ORACIÓN DEL HIJO
AMADO
Camino de
Jerusalén,
camino de la
traición y del engaño,
de la injusticia
y del abuso,
de la muerte, de
la cruz, de la vergüenza…
hiciste un alto
en el camino para vivir la experiencia de sentirte hijo,
de sentirte
amado,
de saberte
querido… incondicionalmente:
Tú eres mi hijo
amado,
en ti me
complazco.
Necesitabas,
Jesús escuchar estas palabras,
esta declaración
de amor,
este manifiesto
de amor incondicional.
¡Cómo todos lo
necesitamos!
Somos hijos e
hijas amados.
Esta es nuestra
verdad fundamental: SOMOS AMADOS.
Cuando esto no
aparece claro, Señor, surge en nuestro
interior el menosprecio,
la
infravaloración, la culpa malsana…
Aparece que las
cosas son horribles, tremendas, “lo peor que nos podía pasar”,
la insensatez de
la pregunta: ¿“por qué a mí, por qué a nosotros, por qué a él”?
Cuando nos
alejamos de la zona de hijos amados,
cuando nos
apartamos de nuestra verdad,
nos trasladamos a
la zona de la ignorancia, del error, de la mentira,
de las tinieblas…
Señor, Tú sabes
que solo el amor transforma,
transfigura,
cambia.
Como a aquellos
discípulos temerosos,
que cayeron de
bruces,
llenos de miedo,
qcércate a
nosotros, pon tu mano sobre nuestros hombros,
y dinos: Levantaos.

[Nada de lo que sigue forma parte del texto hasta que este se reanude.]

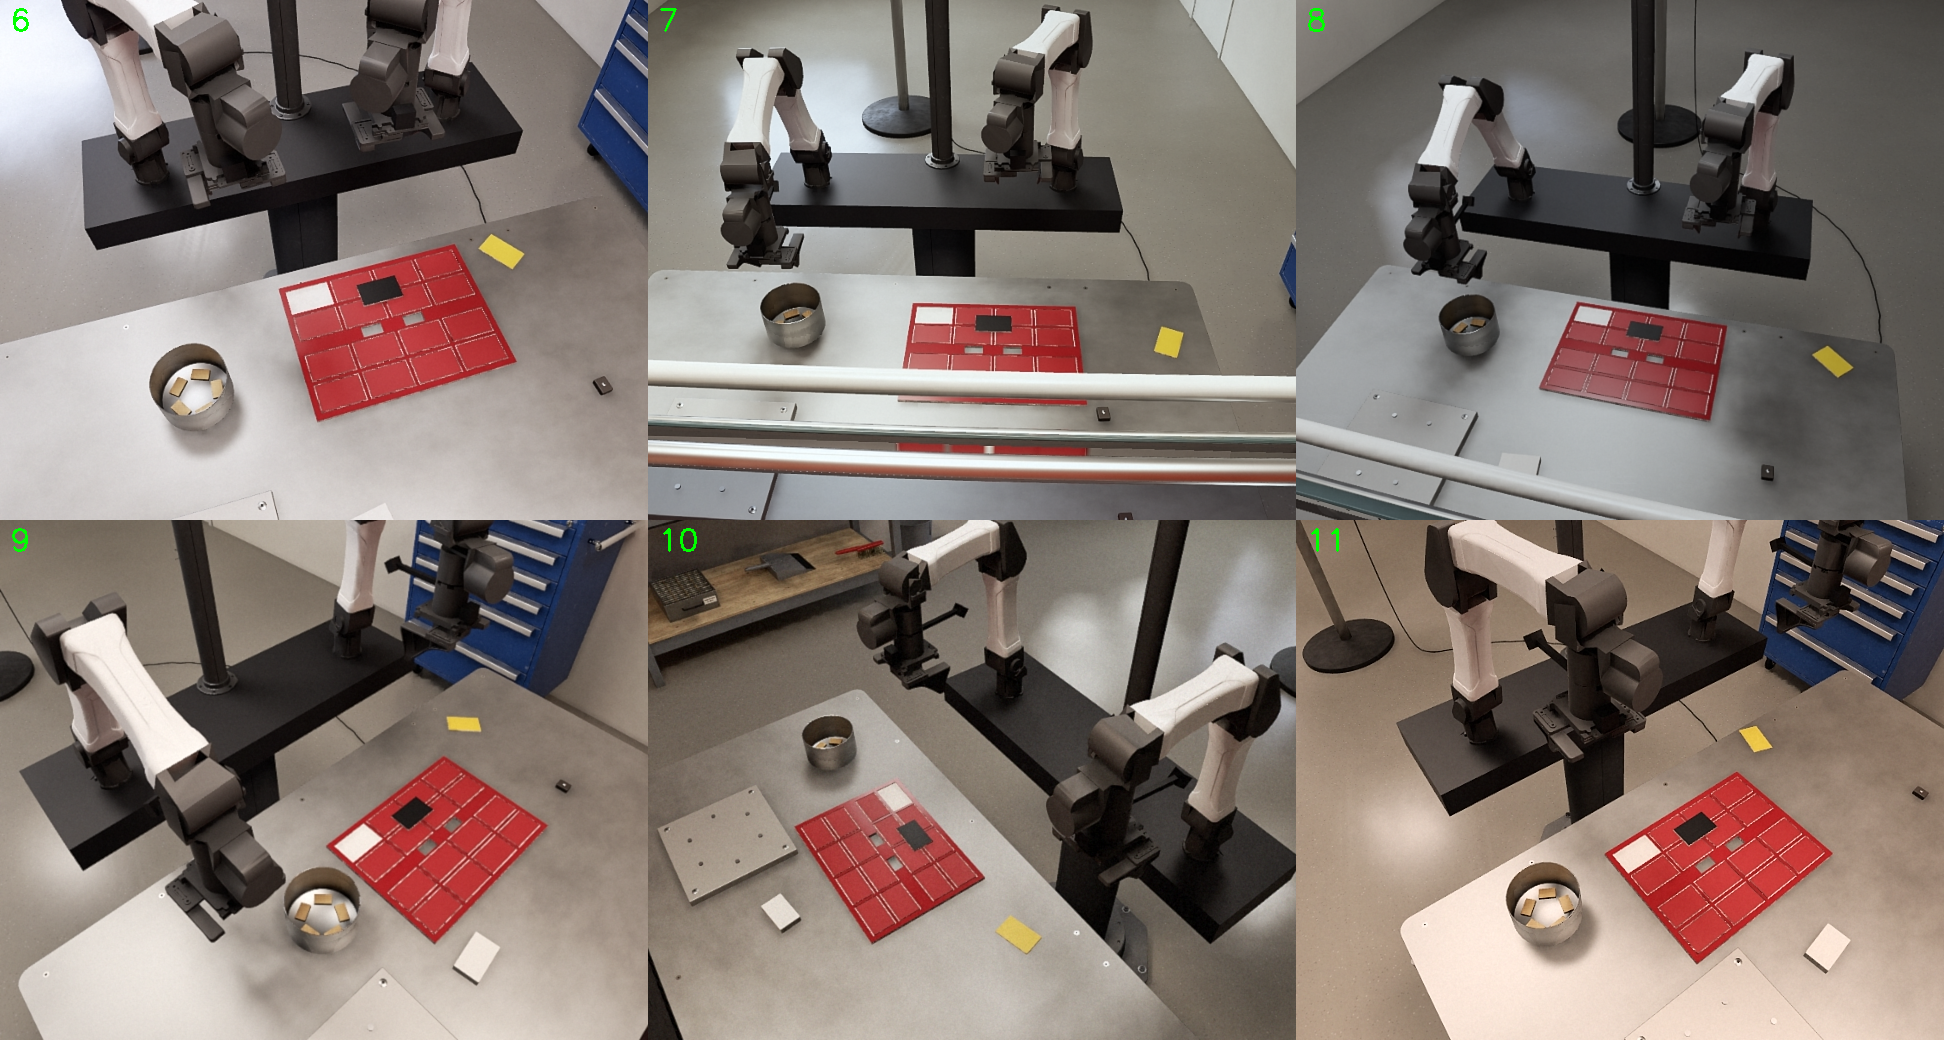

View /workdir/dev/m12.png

No tengáis miedo…
que podríamos
seguir traduciendo:
Abandonaos con toda sencillez en el misterio de Dios.
Vuestra poca fe basta.
No os inquietéis.
Si escucháis mi palabra,
descubriréis que el amor de Dios consiste en estar siempre
aceptándose,
perdonándose y perdonando.
Si creéis esto, vuestra vida cambiará.
Conoceréis la paz del corazón.
Como en la
Eucaristía un poco de pan y un poco de vino
se transforman en
tu cuerpo y tu sangre,
transforma
nuestra oscuridad en luz,
nuestra
enfermedad en salud,
nuestro pecado en
perdón,
nuestra desgracia
en aceptación,
nuestra muerte en
resurrección.
Y dame la fuerza
para mantener la esperanza en Ti: “la fe son 24 horas de dudas y un minuto de
esperanza”. Gracias Señor.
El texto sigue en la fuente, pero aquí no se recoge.